Ожидая врага сзади, а не спереди, французы бежали, растянувшись и разделившись друг от друга на двадцать четыре часа расстояния. Впереди всех бежал император, потом короли, потом герцоги. Русская армия, думая, что Наполеон возьмет вправо за Днепр, что было одно разумно, подалась тоже вправо и вышла на большую дорогу к Красному. И тут, как в игре в жмурки, французы наткнулись на наш авангард. Неожиданно увидав врага, французы смешались, приостановились от неожиданности испуга, но потом опять побежали, бросая своих сзади следовавших товарищей. Тут, как сквозь строй русских войск, проходили три дня, одна за одной, отдельные части французов, сначала вице короля, потом Даву, потом Нея.
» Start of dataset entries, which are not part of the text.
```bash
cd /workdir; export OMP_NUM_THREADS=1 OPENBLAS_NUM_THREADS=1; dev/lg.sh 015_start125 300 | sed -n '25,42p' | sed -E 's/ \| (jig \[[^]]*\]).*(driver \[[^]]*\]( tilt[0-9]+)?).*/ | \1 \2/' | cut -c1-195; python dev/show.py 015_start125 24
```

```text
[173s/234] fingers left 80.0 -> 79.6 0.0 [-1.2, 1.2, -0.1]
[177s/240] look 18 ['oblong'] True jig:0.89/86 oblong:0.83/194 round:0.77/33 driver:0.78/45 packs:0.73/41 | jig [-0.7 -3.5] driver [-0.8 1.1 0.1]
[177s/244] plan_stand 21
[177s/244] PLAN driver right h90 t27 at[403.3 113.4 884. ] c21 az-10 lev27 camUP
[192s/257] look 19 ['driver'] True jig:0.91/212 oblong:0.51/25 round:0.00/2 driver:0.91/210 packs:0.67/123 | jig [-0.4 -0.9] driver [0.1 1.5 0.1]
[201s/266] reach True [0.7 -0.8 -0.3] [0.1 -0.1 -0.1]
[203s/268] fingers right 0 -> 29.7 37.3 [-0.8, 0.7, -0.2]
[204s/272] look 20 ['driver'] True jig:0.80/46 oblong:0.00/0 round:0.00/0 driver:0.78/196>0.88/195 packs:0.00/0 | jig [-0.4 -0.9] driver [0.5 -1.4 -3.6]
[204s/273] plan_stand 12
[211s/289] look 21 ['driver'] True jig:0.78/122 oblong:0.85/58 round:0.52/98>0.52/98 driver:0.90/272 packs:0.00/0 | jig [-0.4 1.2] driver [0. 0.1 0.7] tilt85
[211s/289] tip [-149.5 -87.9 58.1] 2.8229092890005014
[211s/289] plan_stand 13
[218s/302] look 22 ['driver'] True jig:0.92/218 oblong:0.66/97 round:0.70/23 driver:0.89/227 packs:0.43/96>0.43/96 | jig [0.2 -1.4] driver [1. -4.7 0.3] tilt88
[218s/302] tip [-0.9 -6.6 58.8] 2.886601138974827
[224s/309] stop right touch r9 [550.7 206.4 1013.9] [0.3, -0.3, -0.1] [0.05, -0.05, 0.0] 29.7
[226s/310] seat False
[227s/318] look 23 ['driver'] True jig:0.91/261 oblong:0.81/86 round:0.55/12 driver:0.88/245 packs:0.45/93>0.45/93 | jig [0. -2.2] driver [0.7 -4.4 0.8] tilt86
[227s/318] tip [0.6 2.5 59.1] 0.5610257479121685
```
Все они побросали друг друга, побросали все свои тяжести, артиллерию, половину народа и убегали, только по ночам справа полукругами обходя русских.
Ней, шедший последним (потому что, несмотря на несчастное их положение или именно вследствие его, им хотелось побить тот пол, который ушиб их, он занялся нзрыванием никому не мешавших стен Смоленска), – шедший последним, Ней, с своим десятитысячным корпусом, прибежал в Оршу к Наполеону только с тысячью человеками, побросав и всех людей, и все пушки и ночью, украдучись, пробравшись лесом через Днепр.
От Орши побежали дальше по дороге к Вильно, точно так же играя в жмурки с преследующей армией. На Березине опять замешались, многие потонули, многие сдались, но те, которые перебрались через реку, побежали дальше. Главный начальник их надел шубу и, сев в сани, поскакал один, оставив своих товарищей. Кто мог – уехал тоже, кто не мог – сдался или умер.


Казалось бы, в этой то кампании бегства французов, когда они делали все то, что только можно было, чтобы погубить себя; когда ни в одном движении этой толпы, начиная от поворота на Калужскую дорогу и до бегства начальника от армии, не было ни малейшего смысла, – казалось бы, в этот период кампании невозможно уже историкам, приписывающим действия масс воле одного человека, описывать это отступление в их смысле. Но нет. Горы книг написаны историками об этой кампании, и везде описаны распоряжения Наполеона и глубокомысленные его планы – маневры, руководившие войском, и гениальные распоряжения его маршалов.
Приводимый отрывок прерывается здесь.